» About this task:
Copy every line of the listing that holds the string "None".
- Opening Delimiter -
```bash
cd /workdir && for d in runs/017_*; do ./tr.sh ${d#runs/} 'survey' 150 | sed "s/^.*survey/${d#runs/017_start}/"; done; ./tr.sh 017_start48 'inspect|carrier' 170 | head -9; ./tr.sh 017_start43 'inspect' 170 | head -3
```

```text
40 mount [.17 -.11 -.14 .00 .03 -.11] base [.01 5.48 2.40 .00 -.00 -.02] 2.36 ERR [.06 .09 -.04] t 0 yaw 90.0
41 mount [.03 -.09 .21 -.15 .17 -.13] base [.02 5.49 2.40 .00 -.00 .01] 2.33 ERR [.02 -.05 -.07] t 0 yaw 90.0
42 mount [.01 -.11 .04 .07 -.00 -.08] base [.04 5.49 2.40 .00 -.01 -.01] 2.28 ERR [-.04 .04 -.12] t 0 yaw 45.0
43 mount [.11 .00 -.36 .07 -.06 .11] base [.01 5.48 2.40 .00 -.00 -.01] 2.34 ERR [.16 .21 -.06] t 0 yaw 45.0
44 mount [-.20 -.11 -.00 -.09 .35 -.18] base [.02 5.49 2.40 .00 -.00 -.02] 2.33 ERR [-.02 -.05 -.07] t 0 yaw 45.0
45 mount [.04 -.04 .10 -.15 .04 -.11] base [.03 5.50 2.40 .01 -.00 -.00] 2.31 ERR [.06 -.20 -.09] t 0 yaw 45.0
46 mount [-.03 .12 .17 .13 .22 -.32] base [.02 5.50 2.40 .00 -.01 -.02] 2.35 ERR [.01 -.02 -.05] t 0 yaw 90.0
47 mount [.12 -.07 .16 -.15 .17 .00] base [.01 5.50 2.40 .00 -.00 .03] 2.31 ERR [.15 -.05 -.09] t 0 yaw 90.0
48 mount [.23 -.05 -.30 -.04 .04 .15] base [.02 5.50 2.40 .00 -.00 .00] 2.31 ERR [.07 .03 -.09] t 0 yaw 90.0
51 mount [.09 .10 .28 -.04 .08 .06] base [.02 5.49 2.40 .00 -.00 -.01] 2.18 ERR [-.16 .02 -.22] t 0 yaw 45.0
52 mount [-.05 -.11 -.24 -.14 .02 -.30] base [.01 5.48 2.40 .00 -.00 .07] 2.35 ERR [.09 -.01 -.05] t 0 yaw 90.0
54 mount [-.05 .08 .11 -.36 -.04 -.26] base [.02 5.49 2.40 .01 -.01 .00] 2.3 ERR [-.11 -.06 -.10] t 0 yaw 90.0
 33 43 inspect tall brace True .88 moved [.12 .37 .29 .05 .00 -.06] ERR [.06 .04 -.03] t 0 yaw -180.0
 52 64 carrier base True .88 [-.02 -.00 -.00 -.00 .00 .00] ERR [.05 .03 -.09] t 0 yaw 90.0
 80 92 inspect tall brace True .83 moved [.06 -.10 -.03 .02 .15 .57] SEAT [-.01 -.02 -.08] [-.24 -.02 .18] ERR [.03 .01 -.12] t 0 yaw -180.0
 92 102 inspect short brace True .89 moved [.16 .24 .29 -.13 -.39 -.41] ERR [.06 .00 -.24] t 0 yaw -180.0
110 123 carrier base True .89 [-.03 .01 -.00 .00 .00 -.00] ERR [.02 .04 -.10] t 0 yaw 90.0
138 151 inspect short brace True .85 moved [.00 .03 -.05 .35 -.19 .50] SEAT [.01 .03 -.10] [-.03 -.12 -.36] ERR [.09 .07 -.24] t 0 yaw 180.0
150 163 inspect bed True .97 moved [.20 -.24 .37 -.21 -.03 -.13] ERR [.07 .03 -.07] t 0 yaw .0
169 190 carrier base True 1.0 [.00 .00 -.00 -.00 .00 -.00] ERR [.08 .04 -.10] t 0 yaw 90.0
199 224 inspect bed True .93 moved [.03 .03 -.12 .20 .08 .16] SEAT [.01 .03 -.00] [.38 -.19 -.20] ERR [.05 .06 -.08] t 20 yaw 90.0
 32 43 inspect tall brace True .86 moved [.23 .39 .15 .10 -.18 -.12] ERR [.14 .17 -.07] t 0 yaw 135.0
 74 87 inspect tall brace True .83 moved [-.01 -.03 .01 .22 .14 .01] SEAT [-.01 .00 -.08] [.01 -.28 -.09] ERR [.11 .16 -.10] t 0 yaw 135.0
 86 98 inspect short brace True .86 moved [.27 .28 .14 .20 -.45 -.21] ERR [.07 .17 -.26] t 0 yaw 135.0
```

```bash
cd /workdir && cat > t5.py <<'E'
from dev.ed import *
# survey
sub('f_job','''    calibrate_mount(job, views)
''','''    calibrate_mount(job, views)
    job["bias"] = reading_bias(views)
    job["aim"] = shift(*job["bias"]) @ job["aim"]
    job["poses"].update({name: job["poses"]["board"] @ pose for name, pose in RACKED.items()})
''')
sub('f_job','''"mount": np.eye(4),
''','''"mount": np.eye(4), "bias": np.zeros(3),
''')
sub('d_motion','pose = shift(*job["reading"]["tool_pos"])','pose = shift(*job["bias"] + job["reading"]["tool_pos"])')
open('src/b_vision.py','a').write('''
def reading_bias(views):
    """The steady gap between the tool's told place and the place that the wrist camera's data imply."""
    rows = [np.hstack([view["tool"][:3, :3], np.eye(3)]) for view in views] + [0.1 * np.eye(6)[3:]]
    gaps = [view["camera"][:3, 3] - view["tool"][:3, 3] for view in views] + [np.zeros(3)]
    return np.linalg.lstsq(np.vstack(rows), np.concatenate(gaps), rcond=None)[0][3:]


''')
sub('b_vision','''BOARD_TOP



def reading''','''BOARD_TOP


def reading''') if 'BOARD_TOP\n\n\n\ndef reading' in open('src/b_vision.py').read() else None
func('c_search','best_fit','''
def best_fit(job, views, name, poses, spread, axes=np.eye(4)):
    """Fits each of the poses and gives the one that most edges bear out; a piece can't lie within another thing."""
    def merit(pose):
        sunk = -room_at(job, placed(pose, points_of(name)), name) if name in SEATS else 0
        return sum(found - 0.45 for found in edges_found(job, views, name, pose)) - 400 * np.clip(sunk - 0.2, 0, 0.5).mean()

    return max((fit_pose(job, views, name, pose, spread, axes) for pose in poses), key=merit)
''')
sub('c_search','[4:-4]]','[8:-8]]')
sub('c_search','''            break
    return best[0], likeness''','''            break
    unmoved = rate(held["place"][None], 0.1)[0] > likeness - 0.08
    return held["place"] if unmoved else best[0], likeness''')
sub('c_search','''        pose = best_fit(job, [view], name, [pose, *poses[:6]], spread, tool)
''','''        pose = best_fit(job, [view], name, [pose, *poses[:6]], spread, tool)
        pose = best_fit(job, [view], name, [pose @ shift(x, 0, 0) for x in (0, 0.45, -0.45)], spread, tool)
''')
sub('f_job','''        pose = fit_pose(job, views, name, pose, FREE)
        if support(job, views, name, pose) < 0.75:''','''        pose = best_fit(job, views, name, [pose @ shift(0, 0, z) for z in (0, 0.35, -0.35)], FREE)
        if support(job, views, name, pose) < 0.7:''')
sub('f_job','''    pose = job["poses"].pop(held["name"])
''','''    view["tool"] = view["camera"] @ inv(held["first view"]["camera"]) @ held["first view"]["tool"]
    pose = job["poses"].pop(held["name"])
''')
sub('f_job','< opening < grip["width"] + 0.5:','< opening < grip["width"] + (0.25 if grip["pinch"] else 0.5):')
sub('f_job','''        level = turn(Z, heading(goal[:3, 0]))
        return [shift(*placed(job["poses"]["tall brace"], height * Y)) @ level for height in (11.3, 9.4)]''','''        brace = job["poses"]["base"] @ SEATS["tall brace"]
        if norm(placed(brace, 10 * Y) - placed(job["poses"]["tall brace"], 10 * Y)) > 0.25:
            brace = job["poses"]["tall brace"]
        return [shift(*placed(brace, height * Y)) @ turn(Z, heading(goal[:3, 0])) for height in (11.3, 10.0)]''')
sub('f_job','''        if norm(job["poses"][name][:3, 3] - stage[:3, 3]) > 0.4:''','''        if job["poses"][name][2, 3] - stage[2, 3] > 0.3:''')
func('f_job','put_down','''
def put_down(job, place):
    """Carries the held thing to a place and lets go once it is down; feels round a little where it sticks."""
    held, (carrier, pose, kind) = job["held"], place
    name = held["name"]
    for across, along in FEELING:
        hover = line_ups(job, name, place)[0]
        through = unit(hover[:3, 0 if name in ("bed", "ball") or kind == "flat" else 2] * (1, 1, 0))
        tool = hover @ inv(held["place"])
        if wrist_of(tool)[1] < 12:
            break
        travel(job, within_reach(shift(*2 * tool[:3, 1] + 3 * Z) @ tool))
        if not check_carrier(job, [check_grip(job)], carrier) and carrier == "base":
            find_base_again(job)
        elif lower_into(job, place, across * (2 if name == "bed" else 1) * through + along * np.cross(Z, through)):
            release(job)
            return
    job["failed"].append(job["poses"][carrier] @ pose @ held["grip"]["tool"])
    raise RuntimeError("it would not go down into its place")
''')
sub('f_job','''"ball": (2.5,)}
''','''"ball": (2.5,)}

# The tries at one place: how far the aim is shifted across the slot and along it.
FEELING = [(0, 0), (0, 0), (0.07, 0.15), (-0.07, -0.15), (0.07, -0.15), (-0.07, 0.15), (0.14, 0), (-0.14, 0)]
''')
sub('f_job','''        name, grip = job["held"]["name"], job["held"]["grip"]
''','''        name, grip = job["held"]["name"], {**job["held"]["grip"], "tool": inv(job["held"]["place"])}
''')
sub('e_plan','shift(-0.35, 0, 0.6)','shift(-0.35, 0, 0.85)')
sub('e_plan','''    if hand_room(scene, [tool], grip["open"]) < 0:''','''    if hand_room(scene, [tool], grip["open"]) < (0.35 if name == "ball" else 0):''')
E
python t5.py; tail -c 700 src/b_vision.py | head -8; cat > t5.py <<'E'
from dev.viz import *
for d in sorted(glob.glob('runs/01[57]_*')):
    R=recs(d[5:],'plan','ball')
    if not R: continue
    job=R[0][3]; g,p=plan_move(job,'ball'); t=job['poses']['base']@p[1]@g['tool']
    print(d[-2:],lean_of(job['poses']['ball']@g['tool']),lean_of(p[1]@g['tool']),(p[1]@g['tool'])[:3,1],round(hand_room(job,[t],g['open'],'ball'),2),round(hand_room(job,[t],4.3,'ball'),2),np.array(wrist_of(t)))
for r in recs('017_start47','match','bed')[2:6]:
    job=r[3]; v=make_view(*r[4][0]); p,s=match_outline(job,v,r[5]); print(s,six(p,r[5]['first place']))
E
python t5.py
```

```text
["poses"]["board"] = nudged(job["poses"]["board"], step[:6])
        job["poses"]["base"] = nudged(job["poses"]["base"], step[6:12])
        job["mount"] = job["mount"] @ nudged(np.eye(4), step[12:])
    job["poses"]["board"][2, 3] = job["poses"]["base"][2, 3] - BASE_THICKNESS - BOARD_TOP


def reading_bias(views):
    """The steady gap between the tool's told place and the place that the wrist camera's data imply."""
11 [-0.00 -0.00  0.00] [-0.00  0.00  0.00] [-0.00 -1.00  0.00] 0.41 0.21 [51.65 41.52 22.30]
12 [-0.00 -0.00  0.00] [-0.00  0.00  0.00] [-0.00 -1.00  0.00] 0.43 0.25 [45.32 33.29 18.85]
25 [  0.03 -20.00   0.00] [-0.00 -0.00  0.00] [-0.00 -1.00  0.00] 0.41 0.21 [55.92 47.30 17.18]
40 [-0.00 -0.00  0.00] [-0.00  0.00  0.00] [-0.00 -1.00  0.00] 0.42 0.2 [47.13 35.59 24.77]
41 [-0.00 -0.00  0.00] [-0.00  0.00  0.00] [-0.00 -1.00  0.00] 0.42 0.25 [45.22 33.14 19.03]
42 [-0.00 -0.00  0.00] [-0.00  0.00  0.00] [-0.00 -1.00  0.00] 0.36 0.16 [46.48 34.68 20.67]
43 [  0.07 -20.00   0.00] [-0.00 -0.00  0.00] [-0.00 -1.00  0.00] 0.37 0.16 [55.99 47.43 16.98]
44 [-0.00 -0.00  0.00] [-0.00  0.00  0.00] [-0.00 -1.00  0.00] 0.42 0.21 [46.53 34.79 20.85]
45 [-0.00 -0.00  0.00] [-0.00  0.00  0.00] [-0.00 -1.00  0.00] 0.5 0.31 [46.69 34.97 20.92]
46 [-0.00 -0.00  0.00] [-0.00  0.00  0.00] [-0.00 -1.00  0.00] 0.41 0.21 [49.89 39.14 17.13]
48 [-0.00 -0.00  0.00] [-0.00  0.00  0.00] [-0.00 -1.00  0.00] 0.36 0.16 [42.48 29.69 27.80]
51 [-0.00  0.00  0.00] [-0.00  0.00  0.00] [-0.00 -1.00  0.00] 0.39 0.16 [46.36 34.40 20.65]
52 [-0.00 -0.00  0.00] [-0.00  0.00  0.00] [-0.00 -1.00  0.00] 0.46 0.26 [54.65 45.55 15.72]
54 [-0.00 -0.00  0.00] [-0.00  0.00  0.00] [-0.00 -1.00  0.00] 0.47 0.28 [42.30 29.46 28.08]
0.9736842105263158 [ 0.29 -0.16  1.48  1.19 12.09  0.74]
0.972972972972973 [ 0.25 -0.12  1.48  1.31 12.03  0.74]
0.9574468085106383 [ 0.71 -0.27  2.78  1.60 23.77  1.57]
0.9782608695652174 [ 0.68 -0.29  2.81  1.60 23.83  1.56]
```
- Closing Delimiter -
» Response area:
    return np.linalg.lstsq(np.vstack(rows), np.concatenate(gaps), rcond=None)[0][3:]
def reading''') if 'BOARD_TOP\n\n\n\ndef reading' in open('src/b_vision.py').read() else None
    unmoved = rate(held["place"][None], 0.1)[0] > likeness - 0.08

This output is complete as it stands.